Calf and Achilles tendon injuries: Tendons and muscles of the calf or Achilles can result from an overload from pushing off with the foot while the leg is fully extended. Overuse of the tendon can produce Achilles tendonitis, involving painful inflammation. In severe cases, the Achilles tendon can rupture, producing a sudden snap.
Ankle sprains: Most commonly, the outer ligaments of the ankle become sprained. Standard treatment involves RICE for 24 to 36 hours, after which the ankle should be supported with bracing to avoid re-sprain. Severe bruising or excessive swelling following a sprain should receive prompt medical attention.
Preventative strategies
Thorough conditioning and proper technique are both essential in helping to prevent tennis injuries. Keep the following points in mind:
 Training in agility can help prevent loss of balance and sudden, traumatic stress to muscles, joints and tendons
 A two-handed backhand reduces stress on the muscles attaching to the lateral epicondyle of the humerus, helping to prevent tennis elbow
 Proper racquet selection and grip size are critical in preventing tennis elbow and other injuries related to improper technique. Smaller racquet heads or excessive string tightness place more stress on forearm muscles, which can lead to tennis elbow.
 Stiffer graphite-type racquets with larger heads offer an enhanced "sweet spot," causing less muscle stress
 Flexibility and strength training should be undertaken to avoid both overuse and traumatic injuries, especially among those who play the game more than twice a week

Rotating Wrist Stretch: Place one arm straight out in front and parallel to the ground. Rotate your wrist down and outwards and then use your other hand to further rotate your hand upwards.

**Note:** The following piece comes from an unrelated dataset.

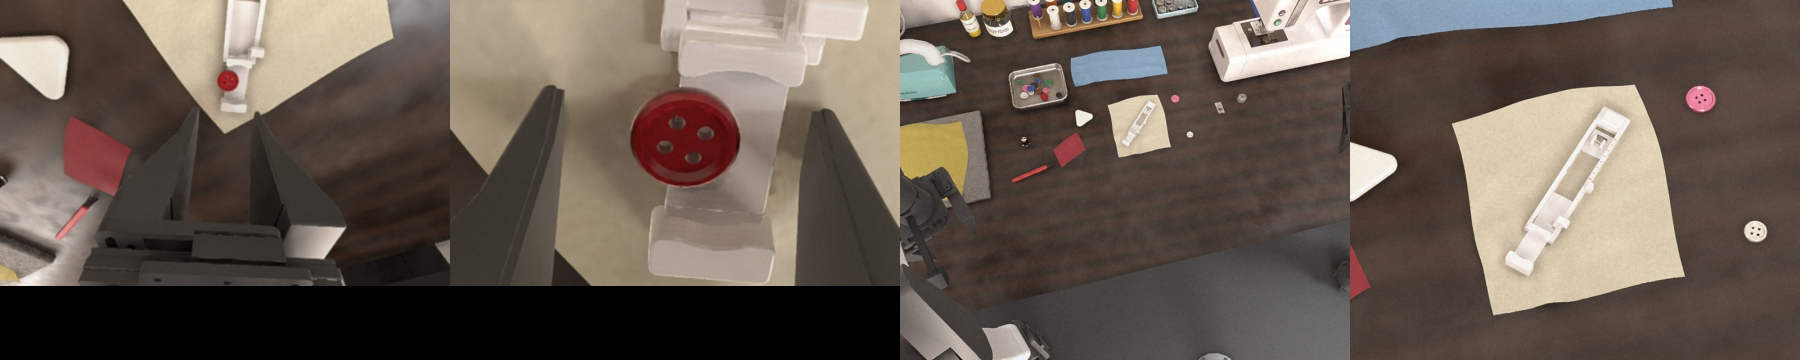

Assisted Reverse Chest Stretch: Stand upright with your back towards a table or bench and place your hands on the edge. Bend your arms and slowly lower your entire body.

Kneeling Heel-down Achilles Stretch: Kneel on one foot and place your body weight over your knee. Keep your heel on the ground and lean forward.
The above 3 stretches are just a small sample of stretching exercises that will help you improve your tennis game and eliminate tennis injuries.